事情を知らない転校生がグイグイくる。(1) 川村拓(スクウェア・エニックス ガンガンコミックスJOKER)


10月発売のものですが衝動に動かされて買いました。翌月重版かかってます。

[【事情を知らない転校生がグイグイくる】「事情を知らない転校生がグイグイくる」/「川村拓」の漫画 [pixiv]]

Web連載です。こういうのネットで転がっていると実はこういう商売上がったりになるんですね。ぶっちゃけ ここで読めば以下の文章はいらないもんなあと。そりゃあブログ文化もレビュー文化も廃れるわけやで。
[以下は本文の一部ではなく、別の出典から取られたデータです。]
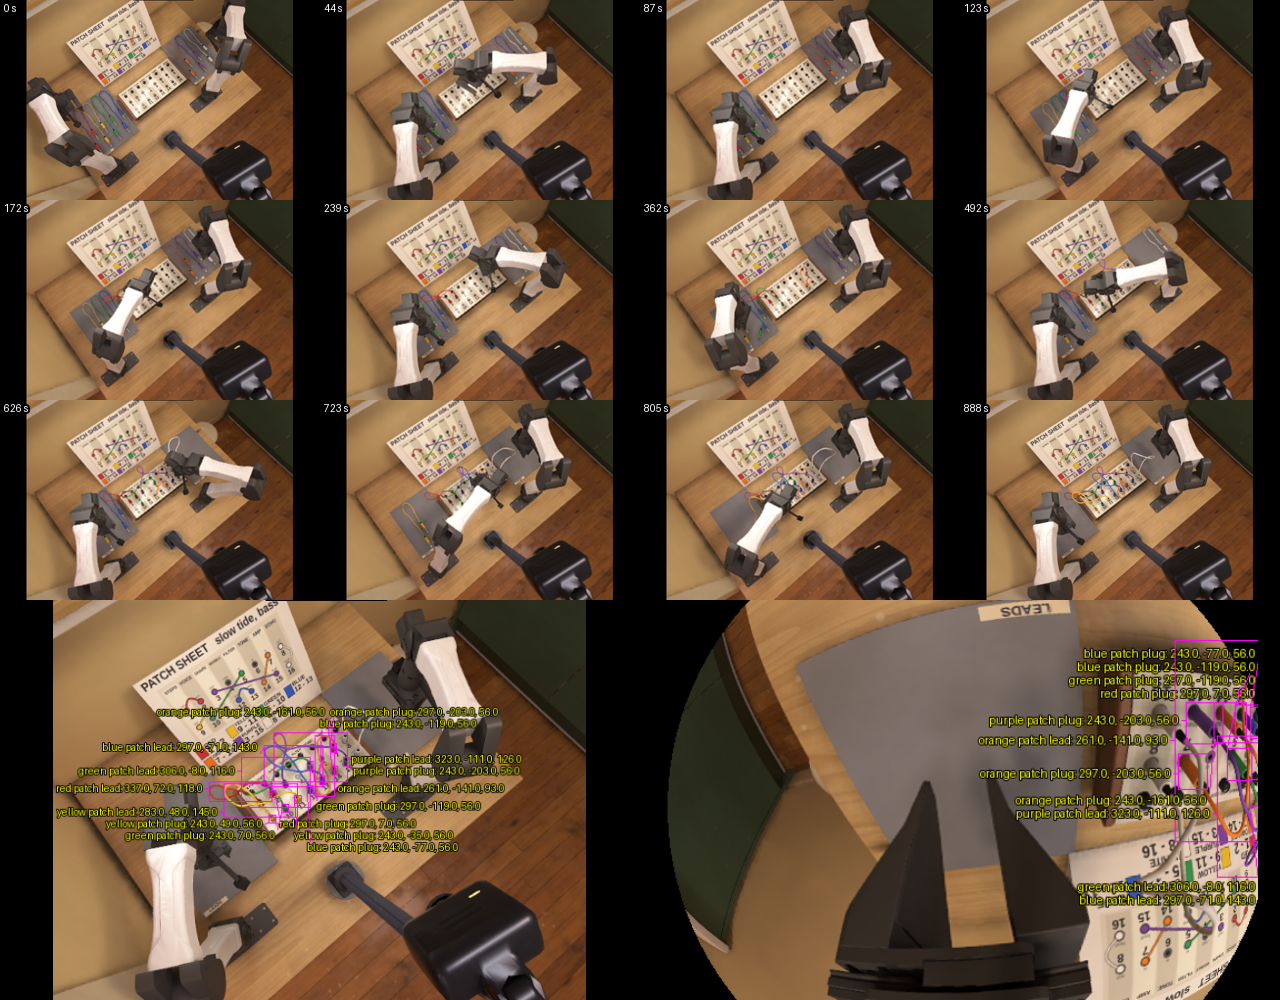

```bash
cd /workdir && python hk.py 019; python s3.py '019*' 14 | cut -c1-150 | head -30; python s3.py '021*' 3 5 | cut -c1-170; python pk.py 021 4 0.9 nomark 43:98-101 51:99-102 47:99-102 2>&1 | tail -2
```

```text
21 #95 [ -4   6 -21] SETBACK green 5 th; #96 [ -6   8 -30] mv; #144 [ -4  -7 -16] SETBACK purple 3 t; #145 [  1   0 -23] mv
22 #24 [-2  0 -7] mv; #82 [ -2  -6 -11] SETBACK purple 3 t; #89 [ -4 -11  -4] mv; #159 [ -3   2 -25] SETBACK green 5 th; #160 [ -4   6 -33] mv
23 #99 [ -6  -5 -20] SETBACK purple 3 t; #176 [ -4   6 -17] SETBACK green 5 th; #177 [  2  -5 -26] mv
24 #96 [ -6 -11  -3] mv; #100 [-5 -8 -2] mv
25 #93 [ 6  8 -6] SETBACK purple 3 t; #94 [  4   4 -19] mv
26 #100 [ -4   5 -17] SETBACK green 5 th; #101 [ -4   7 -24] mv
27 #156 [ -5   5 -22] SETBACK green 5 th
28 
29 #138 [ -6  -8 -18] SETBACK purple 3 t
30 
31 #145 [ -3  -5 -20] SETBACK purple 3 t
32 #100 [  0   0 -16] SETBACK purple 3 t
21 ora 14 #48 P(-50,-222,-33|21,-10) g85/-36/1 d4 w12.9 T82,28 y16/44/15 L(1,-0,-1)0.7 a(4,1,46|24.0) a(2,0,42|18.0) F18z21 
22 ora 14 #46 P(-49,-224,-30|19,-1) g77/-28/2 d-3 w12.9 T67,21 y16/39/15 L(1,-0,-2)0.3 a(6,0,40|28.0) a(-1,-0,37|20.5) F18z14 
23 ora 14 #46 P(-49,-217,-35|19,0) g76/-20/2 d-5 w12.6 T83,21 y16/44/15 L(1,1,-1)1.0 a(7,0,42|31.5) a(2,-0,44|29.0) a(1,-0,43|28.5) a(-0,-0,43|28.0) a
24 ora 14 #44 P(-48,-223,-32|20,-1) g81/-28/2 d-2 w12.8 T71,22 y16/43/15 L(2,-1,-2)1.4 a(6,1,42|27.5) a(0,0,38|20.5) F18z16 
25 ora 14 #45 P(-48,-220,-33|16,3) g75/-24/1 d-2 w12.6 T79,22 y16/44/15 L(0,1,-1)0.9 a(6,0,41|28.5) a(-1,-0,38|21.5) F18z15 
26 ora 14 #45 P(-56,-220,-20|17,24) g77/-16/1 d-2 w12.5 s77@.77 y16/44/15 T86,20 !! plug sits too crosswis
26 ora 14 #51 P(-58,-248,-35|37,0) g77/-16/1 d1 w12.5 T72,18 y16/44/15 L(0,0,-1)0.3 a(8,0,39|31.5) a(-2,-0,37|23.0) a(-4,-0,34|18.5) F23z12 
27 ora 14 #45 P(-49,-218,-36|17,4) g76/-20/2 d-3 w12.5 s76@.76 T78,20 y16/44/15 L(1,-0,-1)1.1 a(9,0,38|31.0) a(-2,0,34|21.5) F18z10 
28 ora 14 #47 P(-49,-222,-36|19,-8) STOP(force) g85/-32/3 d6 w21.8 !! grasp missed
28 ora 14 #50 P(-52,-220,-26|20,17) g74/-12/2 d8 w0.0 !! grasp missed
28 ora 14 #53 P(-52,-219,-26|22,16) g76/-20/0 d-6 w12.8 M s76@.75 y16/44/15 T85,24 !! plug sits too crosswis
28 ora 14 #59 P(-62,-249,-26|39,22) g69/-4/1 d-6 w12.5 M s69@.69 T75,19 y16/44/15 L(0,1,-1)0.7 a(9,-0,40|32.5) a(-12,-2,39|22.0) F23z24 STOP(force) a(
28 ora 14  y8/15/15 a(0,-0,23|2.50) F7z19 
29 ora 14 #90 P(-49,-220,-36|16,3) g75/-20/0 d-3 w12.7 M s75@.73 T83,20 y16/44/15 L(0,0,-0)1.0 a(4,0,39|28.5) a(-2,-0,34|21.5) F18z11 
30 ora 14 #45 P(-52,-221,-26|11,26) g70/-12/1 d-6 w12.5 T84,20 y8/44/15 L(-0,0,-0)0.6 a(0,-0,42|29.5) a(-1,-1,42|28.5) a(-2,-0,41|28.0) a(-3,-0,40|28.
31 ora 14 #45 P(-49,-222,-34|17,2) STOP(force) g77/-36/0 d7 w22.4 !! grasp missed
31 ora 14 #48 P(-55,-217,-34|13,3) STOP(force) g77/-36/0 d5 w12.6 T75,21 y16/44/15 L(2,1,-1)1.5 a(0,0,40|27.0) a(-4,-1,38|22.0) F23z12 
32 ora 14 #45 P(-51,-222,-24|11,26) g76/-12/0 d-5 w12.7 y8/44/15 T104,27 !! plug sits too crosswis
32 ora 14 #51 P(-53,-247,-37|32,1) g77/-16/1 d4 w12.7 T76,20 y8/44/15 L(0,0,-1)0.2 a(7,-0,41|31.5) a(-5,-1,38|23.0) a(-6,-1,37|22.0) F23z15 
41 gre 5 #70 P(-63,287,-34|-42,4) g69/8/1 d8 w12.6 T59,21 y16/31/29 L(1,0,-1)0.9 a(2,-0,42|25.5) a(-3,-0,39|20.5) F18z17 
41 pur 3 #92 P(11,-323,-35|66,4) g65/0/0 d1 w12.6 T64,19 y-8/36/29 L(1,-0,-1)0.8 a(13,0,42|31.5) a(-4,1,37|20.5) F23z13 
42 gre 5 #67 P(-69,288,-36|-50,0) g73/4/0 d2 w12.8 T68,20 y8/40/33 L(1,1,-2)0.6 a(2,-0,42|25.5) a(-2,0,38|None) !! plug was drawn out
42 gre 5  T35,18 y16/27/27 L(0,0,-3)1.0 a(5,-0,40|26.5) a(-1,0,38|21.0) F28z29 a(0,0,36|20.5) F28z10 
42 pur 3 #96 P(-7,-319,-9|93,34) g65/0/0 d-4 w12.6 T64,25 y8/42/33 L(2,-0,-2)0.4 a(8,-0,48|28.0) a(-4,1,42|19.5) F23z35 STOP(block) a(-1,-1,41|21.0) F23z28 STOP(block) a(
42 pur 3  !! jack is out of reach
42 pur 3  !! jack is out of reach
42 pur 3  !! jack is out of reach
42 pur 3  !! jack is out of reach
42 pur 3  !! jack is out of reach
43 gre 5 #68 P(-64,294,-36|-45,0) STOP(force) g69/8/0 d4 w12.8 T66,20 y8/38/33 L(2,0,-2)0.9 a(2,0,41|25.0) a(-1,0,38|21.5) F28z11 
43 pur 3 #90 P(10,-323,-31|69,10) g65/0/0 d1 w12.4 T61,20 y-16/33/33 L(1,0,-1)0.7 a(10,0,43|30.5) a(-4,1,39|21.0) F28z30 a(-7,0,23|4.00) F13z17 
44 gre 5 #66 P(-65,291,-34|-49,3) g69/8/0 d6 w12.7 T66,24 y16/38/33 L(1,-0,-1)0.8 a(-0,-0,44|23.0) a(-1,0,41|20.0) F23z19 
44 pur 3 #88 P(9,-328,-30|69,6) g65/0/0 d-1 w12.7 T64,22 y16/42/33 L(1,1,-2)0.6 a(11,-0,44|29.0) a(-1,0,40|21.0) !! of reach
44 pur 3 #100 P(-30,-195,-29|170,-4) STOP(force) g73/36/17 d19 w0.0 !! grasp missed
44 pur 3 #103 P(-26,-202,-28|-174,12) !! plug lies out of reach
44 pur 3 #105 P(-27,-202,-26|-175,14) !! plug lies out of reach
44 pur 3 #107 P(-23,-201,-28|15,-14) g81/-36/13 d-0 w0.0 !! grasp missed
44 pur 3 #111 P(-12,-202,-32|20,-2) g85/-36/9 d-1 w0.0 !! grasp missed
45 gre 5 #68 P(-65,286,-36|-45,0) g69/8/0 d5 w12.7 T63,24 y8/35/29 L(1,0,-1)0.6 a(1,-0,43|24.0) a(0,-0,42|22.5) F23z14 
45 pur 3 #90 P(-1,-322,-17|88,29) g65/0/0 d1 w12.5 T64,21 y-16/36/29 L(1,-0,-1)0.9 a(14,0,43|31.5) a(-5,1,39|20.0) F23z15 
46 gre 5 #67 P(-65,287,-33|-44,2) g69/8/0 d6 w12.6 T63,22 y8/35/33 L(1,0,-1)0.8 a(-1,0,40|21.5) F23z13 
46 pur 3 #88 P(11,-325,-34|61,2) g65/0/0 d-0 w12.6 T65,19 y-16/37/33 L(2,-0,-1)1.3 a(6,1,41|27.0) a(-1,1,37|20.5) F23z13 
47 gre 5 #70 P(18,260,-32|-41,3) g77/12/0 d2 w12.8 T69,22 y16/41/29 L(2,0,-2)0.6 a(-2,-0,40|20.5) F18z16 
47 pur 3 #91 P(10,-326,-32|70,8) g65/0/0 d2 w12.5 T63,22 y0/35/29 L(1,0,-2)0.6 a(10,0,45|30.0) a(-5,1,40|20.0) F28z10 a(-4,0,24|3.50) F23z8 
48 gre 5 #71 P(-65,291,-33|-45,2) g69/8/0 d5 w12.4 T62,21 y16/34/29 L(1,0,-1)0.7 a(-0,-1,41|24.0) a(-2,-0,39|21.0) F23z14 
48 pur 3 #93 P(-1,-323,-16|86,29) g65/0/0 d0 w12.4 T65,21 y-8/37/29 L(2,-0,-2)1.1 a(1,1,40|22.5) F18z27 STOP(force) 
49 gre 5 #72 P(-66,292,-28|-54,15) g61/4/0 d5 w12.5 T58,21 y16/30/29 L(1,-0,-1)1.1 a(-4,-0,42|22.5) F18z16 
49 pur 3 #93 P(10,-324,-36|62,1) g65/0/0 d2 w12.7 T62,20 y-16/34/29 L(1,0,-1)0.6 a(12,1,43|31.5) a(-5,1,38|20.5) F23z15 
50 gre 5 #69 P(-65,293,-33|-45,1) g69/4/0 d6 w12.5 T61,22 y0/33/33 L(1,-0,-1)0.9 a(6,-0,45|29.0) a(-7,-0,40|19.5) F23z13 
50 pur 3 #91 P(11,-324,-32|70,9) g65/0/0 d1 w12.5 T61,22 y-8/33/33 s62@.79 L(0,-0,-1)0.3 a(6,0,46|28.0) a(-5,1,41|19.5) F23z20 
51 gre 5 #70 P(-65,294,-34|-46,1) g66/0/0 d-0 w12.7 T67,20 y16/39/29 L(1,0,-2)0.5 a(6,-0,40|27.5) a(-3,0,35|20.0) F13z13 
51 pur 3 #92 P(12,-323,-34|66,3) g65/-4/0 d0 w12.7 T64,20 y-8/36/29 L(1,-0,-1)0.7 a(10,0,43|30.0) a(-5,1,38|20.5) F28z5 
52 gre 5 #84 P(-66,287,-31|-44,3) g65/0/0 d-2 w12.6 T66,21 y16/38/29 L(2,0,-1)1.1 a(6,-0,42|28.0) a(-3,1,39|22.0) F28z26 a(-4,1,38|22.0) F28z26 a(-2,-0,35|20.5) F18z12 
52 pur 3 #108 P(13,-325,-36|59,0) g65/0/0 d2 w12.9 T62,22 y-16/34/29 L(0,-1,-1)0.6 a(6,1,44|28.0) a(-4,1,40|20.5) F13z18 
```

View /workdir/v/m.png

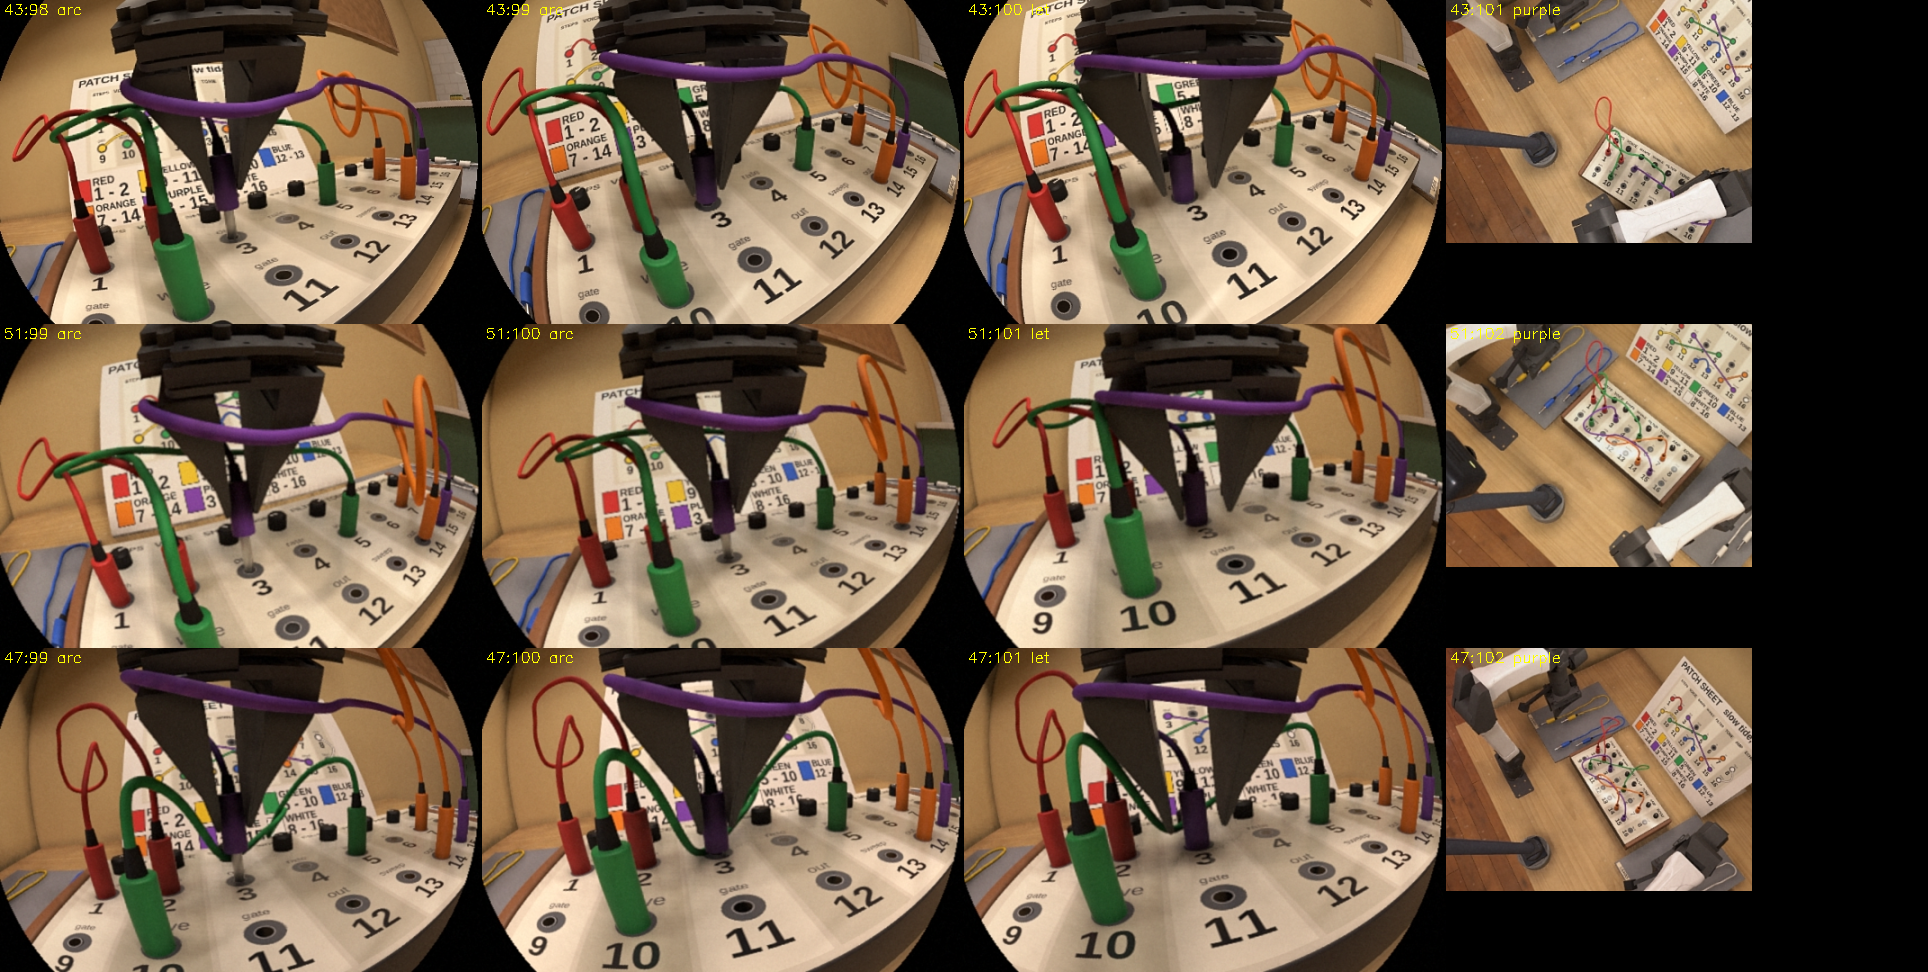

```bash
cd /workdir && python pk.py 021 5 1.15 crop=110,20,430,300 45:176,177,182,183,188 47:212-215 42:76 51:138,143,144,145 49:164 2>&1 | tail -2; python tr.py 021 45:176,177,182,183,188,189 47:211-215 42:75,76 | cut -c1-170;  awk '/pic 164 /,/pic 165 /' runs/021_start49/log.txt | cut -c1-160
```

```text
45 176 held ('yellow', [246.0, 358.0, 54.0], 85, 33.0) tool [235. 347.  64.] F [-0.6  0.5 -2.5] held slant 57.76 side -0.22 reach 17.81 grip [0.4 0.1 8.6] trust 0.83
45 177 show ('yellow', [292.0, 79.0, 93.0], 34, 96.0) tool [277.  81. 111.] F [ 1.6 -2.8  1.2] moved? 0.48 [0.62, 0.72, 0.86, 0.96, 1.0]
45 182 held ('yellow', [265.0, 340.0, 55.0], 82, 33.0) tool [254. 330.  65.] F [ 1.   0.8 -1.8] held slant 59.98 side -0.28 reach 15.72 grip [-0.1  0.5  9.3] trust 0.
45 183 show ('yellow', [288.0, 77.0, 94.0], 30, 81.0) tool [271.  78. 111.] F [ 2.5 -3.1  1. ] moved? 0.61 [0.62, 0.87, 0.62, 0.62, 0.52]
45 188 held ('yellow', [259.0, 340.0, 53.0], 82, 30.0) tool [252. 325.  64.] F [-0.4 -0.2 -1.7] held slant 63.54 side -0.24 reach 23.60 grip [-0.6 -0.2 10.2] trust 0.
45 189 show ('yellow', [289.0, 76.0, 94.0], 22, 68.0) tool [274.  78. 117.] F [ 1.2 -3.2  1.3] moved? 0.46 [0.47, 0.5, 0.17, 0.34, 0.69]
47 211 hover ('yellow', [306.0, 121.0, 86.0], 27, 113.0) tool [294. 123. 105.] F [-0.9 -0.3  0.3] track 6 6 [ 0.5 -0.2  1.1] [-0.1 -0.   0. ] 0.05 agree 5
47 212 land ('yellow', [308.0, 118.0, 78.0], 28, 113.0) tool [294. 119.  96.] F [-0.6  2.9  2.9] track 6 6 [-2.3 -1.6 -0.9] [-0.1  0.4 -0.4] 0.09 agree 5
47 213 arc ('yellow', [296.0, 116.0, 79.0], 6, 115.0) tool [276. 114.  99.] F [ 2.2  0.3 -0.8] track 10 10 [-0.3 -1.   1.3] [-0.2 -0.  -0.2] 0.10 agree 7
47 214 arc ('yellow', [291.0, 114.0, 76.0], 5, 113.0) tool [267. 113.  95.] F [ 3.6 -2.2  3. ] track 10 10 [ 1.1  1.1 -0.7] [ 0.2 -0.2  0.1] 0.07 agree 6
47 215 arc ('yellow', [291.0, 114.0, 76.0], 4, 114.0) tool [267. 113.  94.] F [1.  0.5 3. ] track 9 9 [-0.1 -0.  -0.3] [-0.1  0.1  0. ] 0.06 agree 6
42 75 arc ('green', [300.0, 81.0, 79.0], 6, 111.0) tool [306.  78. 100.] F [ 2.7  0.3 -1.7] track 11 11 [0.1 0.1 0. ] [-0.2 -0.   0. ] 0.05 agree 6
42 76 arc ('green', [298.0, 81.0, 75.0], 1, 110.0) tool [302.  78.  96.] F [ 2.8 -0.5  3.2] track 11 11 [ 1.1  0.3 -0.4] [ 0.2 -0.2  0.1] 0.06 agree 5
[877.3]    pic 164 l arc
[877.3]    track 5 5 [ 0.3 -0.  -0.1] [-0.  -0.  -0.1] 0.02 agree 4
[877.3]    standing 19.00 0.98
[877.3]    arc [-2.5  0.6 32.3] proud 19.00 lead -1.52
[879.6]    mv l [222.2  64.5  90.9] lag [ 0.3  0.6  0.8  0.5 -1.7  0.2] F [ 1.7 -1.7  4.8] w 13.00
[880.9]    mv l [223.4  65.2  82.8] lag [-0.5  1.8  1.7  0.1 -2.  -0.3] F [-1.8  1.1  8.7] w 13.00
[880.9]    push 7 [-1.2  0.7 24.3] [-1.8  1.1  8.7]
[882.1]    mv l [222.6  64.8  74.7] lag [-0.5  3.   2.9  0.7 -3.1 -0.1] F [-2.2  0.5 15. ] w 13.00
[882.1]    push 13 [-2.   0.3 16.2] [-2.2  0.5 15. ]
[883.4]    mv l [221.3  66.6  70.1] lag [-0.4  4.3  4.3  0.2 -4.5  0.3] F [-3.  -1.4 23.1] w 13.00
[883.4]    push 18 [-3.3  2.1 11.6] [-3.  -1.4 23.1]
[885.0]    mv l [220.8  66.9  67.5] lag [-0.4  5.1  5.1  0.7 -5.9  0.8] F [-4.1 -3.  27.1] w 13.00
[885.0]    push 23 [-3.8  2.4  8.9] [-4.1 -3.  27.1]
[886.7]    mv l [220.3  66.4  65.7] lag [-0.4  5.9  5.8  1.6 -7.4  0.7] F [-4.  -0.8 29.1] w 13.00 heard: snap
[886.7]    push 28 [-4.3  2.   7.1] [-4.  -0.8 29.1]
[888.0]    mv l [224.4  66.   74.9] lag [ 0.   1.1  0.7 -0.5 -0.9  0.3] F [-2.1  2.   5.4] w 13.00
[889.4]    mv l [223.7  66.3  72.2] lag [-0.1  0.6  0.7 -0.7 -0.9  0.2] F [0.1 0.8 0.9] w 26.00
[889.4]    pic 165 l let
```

転校してきたピュアピュアな美少年。同級生でいじめられっ子で「死神」ってあだ名されてる女の子がいます。彼女の「死神」ってあだ名や眼光の鋭いところ(あだ名の由来)が好みにハマッてむこうが困惑してる中ぐいぐいくるわけです。まわりのからかいや本人もモノともせずにぐいぐいと。
あーと、「からかい上手の高木さん」の性差逆転版ですね。

あ、そういや、「からかい上手の高木さん」にあったな。悪意のあるコピペ。高木さんのからかいに西片くんが嫌気をさして「もうそういうのやめて」っていうやつ。こういうアンハッピーエンドなことを書きたくなるのはわかるけど、本質的なことをわかってないよなあ。
本作にしても「高木さん〜」にしても、両思いだからこそ成立してるってこと。カップルの双方がやさしくていい人でお互いが好き同士だからこその関係なわけで。それこそ、本作にあるまわりをからかう悪意を跳ね飛ばすほどのラブラブ空間なわけでな。まあ、本作でも高木さんもそうだけど、オトコのほうに明確な自覚がないんだよね。そこがええんじゃ。

本作、シンプルな描画ながらも、死神っていじめられる意味もわかるし(たぶん、そうなったエピソードもいつかやるかもしれん)、少ないけど台詞のある他キャラもいい感じで立っているし、それぞれが愛らしい。

ひとつ謎といえばワクを全て黒く塗りつぶしてあることかな。これは通常回想シーンで使われる演出ですが全編それになってる。ご丁寧なことに1ページ1コマの絵も断ち切らないで黒い枠を描いている。なんか仕掛けがあるのかしらね。最終回で全部回想編でしたとか。まあ、絵が白いからちょっと引き締めるためなのかもしれないけど。

2月には2巻が出るようなのでタイミングはよかった。これは2巻も楽しみにして大丈夫と思う。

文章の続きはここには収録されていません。